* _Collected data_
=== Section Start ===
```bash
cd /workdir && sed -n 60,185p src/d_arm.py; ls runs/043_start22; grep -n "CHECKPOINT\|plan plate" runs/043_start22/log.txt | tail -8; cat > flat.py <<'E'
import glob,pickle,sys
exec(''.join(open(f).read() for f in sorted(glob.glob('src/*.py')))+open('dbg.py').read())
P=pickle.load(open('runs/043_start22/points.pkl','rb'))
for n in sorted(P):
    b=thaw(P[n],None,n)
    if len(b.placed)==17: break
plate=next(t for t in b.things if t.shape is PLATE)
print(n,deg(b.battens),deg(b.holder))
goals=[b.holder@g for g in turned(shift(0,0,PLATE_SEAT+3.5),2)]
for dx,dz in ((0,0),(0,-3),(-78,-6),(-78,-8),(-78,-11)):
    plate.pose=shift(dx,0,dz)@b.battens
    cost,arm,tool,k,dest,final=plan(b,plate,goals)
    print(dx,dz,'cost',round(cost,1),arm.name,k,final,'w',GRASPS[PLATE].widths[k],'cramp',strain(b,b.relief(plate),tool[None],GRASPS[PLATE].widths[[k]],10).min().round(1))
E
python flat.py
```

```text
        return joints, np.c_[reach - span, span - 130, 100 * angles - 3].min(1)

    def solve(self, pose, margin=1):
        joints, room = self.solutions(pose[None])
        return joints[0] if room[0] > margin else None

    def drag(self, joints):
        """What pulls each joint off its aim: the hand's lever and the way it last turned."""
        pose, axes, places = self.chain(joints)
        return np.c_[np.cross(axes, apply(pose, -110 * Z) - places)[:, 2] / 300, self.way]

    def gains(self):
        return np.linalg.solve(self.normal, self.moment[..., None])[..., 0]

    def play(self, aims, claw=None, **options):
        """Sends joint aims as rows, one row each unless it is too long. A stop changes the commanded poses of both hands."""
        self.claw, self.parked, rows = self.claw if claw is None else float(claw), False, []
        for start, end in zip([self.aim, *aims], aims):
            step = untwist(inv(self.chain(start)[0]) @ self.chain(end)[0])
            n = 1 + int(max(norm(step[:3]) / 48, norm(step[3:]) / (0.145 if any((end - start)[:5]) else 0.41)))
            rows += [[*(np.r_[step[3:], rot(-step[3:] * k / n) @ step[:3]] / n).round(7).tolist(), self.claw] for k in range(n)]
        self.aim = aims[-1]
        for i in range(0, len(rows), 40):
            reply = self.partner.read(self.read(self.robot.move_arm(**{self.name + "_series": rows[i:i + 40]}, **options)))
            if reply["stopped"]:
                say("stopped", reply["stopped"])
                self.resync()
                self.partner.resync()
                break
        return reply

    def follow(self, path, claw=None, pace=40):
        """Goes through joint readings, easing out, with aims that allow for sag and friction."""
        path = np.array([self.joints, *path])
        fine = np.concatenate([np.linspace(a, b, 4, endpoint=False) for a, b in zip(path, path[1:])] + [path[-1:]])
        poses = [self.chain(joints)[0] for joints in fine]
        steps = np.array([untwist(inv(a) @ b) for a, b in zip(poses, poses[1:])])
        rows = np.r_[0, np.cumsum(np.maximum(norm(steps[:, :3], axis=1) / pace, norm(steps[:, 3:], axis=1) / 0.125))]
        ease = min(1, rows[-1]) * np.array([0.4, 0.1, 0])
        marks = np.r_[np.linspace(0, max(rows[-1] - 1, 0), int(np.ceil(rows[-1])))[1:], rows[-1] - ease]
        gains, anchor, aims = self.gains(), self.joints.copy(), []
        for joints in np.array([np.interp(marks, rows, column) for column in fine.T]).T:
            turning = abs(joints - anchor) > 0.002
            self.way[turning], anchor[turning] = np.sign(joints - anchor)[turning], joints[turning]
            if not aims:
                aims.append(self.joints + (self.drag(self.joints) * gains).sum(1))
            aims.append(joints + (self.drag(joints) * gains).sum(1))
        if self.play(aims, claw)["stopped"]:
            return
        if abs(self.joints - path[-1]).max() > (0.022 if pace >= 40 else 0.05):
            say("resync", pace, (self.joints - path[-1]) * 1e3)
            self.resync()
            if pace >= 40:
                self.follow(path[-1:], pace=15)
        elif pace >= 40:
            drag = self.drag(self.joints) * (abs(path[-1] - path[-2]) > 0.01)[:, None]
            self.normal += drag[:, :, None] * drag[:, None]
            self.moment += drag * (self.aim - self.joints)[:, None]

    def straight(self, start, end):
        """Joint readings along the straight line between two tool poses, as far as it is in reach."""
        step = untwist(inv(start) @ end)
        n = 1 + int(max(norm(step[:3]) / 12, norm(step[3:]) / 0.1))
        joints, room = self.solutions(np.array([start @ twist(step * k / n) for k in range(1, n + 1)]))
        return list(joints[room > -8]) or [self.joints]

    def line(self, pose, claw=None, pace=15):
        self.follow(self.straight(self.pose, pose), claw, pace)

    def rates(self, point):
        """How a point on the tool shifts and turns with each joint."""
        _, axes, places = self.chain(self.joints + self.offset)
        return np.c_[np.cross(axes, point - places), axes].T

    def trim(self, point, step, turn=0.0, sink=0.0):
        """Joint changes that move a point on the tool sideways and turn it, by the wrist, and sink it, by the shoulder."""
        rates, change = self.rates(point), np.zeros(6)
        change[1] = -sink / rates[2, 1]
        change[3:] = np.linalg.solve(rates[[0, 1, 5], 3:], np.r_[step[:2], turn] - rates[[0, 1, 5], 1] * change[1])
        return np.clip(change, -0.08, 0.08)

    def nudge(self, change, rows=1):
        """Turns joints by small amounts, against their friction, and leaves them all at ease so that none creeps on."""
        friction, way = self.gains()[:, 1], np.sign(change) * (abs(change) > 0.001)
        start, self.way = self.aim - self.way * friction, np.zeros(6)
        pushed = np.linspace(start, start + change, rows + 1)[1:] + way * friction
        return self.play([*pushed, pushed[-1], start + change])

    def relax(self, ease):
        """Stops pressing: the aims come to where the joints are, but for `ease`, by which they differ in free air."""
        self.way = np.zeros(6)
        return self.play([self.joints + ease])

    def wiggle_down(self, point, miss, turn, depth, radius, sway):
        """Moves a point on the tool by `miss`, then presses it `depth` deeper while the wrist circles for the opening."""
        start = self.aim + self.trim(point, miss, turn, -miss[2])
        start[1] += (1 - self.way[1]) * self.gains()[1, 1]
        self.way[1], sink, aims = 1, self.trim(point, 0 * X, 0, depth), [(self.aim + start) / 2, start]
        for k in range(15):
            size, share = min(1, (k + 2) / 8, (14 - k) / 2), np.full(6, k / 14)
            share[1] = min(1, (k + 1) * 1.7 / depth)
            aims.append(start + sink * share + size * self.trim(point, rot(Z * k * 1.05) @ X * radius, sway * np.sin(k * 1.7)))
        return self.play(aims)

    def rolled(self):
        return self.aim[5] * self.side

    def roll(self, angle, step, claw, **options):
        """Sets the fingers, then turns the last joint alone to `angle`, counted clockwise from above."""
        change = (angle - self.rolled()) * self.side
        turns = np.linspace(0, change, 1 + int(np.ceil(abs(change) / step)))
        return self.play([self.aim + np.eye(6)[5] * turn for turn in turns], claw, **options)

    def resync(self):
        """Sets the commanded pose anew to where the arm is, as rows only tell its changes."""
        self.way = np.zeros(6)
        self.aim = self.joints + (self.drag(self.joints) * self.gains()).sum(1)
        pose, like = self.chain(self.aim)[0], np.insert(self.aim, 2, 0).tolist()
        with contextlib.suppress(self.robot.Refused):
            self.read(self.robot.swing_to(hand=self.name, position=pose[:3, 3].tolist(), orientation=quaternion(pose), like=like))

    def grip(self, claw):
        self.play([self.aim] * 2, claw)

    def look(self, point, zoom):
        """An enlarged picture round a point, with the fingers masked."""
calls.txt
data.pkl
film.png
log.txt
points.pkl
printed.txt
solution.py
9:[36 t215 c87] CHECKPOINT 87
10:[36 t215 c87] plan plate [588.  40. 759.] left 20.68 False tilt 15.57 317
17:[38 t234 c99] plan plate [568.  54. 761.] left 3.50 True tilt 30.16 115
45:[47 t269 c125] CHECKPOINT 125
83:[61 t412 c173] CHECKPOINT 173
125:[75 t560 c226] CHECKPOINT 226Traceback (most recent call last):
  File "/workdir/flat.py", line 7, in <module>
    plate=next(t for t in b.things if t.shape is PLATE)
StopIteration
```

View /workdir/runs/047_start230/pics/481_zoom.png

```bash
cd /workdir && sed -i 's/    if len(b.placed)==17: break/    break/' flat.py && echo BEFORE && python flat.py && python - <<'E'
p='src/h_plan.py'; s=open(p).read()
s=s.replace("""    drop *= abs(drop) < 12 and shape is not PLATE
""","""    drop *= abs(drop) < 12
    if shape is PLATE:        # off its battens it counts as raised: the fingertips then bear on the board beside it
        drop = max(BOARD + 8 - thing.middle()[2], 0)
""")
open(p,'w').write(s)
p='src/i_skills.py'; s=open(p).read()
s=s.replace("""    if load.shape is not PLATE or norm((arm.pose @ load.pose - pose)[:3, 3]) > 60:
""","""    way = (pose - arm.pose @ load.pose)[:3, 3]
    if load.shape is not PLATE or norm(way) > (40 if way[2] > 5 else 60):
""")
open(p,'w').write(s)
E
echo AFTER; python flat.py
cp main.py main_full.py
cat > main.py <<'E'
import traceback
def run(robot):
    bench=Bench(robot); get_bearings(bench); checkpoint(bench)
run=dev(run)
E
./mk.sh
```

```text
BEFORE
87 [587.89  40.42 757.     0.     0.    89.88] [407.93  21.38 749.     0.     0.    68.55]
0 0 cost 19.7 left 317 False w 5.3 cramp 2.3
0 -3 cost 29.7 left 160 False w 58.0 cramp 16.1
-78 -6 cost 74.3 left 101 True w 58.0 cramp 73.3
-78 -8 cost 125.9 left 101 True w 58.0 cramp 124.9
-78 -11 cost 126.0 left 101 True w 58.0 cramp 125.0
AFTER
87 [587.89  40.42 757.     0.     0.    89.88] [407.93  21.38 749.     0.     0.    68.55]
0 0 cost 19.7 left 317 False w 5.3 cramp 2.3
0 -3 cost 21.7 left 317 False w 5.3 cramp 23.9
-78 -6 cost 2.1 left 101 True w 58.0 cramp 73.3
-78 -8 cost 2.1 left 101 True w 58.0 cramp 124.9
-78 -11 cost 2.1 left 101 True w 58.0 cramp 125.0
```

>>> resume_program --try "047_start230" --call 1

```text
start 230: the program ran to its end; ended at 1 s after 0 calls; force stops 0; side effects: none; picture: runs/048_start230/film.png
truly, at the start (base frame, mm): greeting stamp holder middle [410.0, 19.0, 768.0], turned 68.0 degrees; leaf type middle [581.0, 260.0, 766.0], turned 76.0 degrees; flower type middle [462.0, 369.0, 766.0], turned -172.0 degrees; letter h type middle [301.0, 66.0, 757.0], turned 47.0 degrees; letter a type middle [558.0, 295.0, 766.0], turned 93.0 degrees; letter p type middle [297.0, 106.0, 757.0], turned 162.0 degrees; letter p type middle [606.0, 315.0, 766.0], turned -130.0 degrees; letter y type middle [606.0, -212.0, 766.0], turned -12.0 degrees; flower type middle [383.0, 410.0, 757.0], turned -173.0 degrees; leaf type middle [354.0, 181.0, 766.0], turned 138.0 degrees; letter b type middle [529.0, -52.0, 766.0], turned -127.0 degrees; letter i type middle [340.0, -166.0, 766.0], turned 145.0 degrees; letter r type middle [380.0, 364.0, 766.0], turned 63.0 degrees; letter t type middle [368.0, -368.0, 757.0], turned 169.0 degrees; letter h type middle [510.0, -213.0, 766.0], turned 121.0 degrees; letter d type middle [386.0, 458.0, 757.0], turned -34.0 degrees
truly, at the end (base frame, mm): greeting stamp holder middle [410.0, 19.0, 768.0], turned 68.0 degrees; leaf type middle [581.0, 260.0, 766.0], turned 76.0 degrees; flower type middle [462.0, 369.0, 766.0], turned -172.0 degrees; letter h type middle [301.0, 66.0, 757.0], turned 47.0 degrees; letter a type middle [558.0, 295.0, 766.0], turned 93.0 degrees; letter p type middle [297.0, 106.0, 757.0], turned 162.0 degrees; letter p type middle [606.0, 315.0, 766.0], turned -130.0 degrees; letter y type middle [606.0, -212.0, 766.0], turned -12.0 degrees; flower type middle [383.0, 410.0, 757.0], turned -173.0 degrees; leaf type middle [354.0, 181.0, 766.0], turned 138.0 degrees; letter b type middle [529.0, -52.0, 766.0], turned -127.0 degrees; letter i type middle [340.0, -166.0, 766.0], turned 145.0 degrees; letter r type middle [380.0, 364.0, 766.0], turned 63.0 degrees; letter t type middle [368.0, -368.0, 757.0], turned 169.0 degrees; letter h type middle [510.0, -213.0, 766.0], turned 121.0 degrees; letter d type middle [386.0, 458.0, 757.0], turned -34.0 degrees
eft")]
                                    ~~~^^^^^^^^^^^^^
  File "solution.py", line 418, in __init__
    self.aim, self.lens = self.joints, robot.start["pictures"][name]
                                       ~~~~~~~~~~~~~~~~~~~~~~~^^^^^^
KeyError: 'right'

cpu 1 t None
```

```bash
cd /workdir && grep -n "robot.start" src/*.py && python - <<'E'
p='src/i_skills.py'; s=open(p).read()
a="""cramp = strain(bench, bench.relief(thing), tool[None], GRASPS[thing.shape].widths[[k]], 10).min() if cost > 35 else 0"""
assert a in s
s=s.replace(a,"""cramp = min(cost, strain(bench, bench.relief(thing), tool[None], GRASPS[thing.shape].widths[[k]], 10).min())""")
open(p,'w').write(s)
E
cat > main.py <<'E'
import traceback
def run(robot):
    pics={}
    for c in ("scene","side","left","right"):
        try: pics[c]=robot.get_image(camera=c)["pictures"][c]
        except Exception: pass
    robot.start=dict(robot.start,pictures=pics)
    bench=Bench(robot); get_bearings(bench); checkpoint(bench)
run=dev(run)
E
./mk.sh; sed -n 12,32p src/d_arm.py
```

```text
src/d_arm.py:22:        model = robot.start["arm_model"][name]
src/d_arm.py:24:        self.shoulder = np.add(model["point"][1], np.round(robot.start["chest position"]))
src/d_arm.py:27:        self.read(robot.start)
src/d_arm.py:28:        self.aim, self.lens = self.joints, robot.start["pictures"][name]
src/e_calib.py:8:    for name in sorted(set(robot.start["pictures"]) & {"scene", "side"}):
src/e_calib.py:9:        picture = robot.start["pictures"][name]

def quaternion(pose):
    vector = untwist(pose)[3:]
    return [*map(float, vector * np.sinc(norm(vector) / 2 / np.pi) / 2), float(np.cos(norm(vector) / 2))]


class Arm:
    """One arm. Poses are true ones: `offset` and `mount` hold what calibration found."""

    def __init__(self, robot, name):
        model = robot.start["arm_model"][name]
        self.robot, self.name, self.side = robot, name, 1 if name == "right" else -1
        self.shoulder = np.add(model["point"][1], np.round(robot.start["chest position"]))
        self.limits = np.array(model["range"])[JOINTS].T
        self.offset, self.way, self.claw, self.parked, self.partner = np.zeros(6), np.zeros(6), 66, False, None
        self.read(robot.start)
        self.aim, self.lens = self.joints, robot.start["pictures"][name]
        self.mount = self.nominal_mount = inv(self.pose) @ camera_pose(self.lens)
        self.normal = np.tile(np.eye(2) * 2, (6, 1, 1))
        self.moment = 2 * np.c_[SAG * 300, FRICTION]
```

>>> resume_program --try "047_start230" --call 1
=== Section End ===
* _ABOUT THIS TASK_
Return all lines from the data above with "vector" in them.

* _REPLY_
    vector = untwist(pose)[3:]
    return [*map(float, vector * np.sinc(norm(vector) / 2 / np.pi) / 2), float(np.cos(norm(vector) / 2))]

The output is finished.